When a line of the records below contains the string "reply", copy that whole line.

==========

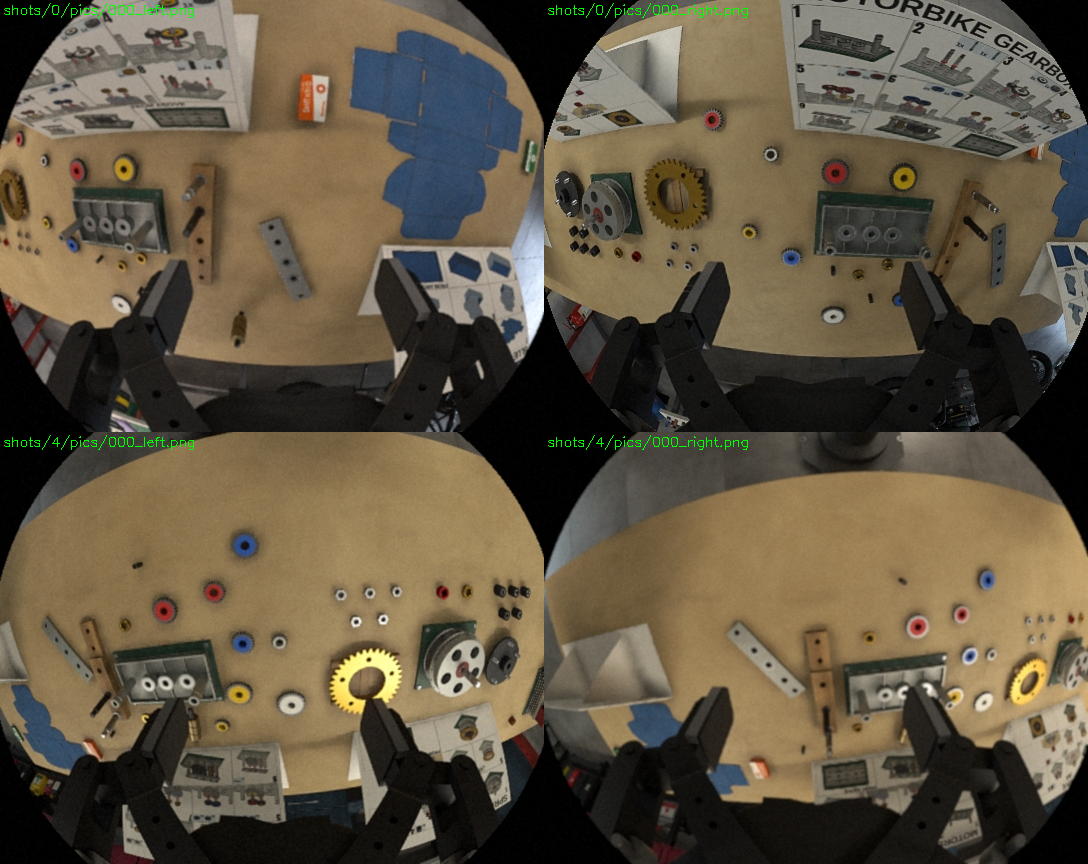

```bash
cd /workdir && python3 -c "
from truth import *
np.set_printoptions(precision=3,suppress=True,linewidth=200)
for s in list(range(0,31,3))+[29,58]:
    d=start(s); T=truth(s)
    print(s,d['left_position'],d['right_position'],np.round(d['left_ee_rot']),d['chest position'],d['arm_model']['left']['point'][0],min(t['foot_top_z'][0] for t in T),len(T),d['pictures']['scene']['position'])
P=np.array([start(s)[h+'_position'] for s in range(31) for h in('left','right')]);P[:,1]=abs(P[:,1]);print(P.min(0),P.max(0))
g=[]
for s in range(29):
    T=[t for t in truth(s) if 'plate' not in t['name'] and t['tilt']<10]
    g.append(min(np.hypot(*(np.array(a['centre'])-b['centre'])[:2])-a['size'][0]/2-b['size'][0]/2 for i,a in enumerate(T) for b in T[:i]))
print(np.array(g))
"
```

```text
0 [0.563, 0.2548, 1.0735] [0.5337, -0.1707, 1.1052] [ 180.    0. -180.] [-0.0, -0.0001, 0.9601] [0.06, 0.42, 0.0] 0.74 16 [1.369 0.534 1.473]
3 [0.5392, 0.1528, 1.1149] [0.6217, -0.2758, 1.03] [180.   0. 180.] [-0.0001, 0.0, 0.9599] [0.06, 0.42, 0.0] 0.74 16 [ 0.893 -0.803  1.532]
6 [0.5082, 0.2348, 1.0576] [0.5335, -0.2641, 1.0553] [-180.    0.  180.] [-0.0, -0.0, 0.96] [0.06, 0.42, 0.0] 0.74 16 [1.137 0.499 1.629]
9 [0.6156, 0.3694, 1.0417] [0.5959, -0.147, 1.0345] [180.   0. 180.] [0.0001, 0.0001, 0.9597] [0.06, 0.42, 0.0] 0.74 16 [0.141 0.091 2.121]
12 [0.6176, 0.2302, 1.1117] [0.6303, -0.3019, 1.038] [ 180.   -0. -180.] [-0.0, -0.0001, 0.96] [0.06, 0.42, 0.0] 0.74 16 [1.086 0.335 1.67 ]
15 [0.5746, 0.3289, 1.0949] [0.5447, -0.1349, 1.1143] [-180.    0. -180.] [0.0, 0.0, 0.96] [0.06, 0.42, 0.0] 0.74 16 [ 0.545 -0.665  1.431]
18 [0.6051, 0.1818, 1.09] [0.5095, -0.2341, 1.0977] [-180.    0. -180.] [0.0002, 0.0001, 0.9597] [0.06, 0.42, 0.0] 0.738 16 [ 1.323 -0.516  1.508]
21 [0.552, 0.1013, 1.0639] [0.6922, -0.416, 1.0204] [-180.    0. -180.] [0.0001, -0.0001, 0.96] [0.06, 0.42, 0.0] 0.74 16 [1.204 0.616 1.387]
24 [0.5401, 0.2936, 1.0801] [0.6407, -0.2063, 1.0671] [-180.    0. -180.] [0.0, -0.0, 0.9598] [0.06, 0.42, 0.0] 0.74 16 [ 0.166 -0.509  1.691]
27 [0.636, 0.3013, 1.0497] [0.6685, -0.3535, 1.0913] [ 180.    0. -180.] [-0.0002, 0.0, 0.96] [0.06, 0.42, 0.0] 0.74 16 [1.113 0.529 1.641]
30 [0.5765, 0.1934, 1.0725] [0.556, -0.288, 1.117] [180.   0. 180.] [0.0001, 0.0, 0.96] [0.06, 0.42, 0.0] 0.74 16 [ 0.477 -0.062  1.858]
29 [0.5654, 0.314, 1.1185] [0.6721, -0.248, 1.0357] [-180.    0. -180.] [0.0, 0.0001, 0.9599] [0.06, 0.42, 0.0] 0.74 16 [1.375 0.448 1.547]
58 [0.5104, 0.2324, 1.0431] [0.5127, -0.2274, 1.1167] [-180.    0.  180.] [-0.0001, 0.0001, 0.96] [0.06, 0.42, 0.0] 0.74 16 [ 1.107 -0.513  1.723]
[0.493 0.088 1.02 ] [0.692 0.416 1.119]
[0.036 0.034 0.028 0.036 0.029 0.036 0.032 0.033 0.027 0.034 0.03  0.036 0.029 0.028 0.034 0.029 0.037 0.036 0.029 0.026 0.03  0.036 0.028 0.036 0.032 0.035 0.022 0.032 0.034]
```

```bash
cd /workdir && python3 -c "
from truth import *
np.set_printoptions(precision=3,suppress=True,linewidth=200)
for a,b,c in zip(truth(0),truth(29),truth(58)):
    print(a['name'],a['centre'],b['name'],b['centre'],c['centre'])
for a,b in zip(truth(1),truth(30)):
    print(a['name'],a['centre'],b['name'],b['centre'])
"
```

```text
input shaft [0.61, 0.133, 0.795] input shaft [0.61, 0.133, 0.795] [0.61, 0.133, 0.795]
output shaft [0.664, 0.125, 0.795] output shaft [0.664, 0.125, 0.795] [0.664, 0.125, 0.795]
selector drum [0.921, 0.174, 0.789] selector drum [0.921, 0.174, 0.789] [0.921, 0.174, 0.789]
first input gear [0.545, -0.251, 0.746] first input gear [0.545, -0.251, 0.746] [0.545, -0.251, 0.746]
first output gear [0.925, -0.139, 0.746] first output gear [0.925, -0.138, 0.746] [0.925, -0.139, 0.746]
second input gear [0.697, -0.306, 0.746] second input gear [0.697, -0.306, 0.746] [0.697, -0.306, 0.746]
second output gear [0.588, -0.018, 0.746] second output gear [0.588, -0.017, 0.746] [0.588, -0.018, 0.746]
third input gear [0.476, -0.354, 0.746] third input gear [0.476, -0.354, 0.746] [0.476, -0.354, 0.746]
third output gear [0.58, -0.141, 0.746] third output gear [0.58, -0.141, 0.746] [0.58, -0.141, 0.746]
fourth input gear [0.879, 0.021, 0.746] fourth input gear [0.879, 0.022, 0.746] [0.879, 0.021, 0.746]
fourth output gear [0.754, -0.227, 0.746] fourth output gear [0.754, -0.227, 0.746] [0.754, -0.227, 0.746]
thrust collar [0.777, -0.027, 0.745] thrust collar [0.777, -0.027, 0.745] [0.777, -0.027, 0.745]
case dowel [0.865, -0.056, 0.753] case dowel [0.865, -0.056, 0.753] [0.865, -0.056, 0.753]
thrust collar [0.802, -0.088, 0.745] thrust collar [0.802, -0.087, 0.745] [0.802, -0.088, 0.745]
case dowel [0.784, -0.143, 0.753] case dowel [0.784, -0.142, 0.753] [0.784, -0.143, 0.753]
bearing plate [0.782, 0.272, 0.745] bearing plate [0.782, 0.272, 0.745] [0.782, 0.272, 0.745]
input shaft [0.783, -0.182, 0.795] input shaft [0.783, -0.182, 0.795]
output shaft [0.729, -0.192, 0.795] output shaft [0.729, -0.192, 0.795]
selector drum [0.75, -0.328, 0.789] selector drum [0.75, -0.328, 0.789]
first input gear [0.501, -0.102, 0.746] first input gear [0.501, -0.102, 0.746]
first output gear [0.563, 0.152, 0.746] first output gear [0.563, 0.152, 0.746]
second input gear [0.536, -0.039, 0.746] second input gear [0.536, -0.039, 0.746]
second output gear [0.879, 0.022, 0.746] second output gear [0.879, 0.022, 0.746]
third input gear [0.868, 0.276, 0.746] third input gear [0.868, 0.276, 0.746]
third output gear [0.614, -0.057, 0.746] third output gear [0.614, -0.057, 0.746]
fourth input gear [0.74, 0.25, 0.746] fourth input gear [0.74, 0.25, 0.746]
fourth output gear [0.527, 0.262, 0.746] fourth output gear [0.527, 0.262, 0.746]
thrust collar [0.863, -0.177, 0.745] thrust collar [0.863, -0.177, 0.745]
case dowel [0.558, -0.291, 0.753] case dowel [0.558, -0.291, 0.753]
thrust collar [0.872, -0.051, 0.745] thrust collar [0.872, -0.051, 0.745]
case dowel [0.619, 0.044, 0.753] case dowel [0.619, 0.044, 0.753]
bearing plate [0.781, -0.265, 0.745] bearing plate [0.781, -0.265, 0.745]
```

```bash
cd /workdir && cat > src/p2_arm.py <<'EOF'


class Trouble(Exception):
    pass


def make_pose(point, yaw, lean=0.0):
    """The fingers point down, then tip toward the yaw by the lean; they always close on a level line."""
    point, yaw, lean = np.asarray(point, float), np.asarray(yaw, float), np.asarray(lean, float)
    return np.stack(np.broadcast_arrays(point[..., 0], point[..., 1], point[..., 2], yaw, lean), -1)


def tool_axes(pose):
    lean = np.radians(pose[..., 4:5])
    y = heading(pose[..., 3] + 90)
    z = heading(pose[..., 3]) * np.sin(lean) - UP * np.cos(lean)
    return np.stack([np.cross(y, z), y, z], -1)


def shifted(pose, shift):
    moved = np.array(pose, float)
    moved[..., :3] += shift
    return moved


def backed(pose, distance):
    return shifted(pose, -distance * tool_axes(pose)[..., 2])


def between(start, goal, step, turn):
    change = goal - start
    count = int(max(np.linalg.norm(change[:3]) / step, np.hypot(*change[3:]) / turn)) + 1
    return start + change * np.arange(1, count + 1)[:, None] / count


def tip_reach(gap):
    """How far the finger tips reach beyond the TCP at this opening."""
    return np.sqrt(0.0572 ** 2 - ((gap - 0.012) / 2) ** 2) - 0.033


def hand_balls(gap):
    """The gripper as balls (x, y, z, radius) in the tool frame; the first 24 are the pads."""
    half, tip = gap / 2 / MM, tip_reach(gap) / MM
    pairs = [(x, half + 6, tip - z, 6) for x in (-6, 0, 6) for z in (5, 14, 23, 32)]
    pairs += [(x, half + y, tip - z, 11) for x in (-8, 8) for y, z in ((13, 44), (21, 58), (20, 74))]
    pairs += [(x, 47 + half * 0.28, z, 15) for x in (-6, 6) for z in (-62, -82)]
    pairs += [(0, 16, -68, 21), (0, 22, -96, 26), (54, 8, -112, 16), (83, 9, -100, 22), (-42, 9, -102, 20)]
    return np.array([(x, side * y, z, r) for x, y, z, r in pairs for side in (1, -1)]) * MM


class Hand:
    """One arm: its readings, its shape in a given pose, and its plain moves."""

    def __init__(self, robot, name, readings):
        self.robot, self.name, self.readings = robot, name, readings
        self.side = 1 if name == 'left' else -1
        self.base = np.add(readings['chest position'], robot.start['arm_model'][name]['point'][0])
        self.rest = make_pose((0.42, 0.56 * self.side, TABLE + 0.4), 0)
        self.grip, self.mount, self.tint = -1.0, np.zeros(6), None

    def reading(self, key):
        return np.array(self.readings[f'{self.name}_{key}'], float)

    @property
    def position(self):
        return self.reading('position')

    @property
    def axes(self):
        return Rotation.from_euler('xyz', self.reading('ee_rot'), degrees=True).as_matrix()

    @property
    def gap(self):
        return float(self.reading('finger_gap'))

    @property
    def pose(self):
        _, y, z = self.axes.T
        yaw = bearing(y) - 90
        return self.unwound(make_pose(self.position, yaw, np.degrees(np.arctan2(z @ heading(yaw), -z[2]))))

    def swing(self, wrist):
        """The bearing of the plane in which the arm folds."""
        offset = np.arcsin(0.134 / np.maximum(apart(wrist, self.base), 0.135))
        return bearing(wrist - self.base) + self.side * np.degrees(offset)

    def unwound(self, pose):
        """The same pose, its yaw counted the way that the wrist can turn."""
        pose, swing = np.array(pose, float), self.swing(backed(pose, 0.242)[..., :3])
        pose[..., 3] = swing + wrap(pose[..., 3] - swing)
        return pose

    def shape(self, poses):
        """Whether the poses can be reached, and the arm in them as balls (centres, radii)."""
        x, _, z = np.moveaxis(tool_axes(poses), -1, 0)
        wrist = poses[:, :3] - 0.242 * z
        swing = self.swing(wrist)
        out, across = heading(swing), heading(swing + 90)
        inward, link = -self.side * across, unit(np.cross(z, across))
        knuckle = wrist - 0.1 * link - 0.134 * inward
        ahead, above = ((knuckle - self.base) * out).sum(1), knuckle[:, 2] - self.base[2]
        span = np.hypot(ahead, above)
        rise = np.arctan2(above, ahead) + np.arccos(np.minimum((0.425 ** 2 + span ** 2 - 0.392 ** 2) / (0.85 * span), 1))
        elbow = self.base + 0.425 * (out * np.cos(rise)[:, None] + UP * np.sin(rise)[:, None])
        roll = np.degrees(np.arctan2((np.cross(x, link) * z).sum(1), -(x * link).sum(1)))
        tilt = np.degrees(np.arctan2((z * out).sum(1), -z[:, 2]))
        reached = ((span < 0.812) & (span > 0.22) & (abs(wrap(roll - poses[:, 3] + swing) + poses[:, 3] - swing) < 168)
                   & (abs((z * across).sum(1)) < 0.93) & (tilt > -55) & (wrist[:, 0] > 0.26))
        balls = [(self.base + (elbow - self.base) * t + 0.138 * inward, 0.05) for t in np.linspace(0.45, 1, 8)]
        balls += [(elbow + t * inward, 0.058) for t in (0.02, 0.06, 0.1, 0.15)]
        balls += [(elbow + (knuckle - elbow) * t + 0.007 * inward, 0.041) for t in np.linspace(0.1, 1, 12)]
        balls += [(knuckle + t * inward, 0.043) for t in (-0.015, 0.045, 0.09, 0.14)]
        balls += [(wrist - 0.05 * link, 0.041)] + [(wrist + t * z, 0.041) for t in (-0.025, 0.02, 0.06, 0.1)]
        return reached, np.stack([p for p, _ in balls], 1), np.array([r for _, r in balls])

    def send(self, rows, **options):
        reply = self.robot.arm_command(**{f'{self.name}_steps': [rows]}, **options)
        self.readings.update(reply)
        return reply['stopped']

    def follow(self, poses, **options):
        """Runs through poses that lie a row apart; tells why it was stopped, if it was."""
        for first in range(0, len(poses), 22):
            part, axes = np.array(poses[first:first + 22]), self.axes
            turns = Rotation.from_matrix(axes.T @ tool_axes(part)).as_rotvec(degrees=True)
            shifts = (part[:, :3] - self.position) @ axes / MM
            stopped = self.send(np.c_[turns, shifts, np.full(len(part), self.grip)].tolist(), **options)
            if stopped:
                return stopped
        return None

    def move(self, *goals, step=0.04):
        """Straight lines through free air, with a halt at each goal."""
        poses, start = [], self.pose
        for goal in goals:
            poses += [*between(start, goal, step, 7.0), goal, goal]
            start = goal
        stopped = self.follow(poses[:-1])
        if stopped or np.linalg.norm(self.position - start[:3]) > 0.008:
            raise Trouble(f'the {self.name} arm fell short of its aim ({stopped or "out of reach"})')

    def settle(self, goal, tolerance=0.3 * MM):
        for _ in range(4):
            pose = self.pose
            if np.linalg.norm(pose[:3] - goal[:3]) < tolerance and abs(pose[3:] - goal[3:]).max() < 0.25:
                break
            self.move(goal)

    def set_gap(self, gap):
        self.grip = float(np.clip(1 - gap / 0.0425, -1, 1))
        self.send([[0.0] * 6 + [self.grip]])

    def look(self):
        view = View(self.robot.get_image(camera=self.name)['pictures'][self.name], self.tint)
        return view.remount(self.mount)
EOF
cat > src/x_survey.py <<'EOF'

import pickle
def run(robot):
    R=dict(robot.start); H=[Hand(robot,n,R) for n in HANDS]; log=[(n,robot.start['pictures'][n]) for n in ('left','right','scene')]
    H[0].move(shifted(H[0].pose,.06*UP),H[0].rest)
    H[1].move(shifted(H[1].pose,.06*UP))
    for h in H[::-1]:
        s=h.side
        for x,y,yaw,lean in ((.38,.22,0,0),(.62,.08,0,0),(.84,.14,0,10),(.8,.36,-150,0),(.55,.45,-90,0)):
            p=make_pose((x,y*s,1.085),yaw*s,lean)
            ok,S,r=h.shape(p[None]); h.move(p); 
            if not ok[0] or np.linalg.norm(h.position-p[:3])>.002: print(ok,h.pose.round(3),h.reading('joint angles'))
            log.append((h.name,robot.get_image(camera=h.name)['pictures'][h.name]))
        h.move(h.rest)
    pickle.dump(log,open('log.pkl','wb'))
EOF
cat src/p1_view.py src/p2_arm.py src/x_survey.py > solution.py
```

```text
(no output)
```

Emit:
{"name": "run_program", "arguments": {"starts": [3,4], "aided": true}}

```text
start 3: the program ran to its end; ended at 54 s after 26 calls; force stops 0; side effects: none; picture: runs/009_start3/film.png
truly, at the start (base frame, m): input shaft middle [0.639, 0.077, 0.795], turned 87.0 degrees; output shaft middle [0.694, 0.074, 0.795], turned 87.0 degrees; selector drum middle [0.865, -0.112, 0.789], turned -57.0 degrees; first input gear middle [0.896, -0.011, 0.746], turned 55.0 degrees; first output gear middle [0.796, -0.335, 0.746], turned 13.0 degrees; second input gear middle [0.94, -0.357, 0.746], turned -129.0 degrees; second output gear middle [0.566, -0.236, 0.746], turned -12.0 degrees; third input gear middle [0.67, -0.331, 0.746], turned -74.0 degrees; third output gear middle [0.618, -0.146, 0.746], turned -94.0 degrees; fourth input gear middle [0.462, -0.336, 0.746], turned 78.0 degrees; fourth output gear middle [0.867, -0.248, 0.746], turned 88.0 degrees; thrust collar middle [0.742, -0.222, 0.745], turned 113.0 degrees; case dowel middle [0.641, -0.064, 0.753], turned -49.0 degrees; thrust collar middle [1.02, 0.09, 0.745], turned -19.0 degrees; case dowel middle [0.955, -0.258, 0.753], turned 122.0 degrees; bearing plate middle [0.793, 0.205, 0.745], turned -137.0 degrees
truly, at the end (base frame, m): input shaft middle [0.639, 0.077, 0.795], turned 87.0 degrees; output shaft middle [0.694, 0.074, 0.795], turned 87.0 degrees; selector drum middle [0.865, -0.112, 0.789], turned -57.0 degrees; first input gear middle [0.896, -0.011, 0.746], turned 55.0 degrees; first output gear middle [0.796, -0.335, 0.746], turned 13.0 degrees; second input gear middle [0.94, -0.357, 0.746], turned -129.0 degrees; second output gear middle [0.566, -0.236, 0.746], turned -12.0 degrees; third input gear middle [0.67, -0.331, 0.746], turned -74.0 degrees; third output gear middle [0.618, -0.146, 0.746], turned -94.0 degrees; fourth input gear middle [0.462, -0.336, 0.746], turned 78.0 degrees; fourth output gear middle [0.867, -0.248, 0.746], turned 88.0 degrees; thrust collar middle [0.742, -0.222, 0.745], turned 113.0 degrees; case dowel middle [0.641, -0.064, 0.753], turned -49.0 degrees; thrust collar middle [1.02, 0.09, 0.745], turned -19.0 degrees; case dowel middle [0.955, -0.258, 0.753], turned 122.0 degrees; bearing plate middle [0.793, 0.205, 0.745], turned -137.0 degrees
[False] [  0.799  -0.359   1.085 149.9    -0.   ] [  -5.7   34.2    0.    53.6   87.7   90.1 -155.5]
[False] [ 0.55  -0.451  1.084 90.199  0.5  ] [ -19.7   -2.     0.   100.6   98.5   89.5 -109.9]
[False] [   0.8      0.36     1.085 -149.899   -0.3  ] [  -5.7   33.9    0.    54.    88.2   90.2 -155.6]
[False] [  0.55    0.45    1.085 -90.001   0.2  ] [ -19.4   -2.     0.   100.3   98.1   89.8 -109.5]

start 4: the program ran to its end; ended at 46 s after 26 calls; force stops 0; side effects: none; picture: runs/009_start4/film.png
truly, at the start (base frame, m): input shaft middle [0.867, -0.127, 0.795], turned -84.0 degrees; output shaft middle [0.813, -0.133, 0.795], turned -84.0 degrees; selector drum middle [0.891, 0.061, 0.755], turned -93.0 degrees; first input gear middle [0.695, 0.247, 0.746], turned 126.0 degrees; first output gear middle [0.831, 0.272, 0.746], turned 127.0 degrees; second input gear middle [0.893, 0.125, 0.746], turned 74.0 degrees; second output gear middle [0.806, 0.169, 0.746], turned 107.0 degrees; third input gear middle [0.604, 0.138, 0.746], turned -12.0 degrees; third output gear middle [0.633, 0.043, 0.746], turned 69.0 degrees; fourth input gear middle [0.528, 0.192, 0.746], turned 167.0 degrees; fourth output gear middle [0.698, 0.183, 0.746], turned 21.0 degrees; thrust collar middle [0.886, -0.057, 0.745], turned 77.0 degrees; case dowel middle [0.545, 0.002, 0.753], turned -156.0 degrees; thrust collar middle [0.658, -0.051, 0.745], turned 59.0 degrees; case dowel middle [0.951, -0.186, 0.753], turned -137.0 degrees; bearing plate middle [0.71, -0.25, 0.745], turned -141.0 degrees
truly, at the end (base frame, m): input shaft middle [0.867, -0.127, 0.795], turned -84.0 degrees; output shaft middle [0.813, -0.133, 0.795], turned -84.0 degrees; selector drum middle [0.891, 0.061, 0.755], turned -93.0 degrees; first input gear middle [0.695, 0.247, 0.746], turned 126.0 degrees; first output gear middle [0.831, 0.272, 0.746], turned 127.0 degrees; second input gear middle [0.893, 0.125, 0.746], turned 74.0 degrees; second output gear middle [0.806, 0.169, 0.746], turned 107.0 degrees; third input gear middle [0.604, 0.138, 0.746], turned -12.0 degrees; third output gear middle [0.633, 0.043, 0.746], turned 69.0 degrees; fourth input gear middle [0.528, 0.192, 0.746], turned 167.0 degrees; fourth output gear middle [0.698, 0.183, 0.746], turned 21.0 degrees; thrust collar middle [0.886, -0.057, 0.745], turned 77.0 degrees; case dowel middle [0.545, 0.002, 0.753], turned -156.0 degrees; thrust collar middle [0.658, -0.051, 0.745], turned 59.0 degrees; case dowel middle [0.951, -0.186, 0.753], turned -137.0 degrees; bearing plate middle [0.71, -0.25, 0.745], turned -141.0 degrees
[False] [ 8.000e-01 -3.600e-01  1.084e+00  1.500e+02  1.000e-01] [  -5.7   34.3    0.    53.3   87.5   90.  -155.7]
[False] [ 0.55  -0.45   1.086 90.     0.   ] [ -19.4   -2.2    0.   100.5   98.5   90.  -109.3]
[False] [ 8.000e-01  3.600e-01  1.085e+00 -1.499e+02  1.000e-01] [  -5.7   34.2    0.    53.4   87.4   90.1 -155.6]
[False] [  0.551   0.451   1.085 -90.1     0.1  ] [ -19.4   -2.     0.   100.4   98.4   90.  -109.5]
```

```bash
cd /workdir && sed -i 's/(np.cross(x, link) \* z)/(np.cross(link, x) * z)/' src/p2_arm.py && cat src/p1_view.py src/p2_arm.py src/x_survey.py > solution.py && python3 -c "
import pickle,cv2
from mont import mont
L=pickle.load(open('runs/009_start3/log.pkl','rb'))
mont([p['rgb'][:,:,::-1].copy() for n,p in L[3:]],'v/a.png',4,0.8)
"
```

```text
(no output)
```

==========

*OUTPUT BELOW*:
        reply = self.robot.arm_command(**{f'{self.name}_steps': [rows]}, **options)
        self.readings.update(reply)
        return reply['stopped']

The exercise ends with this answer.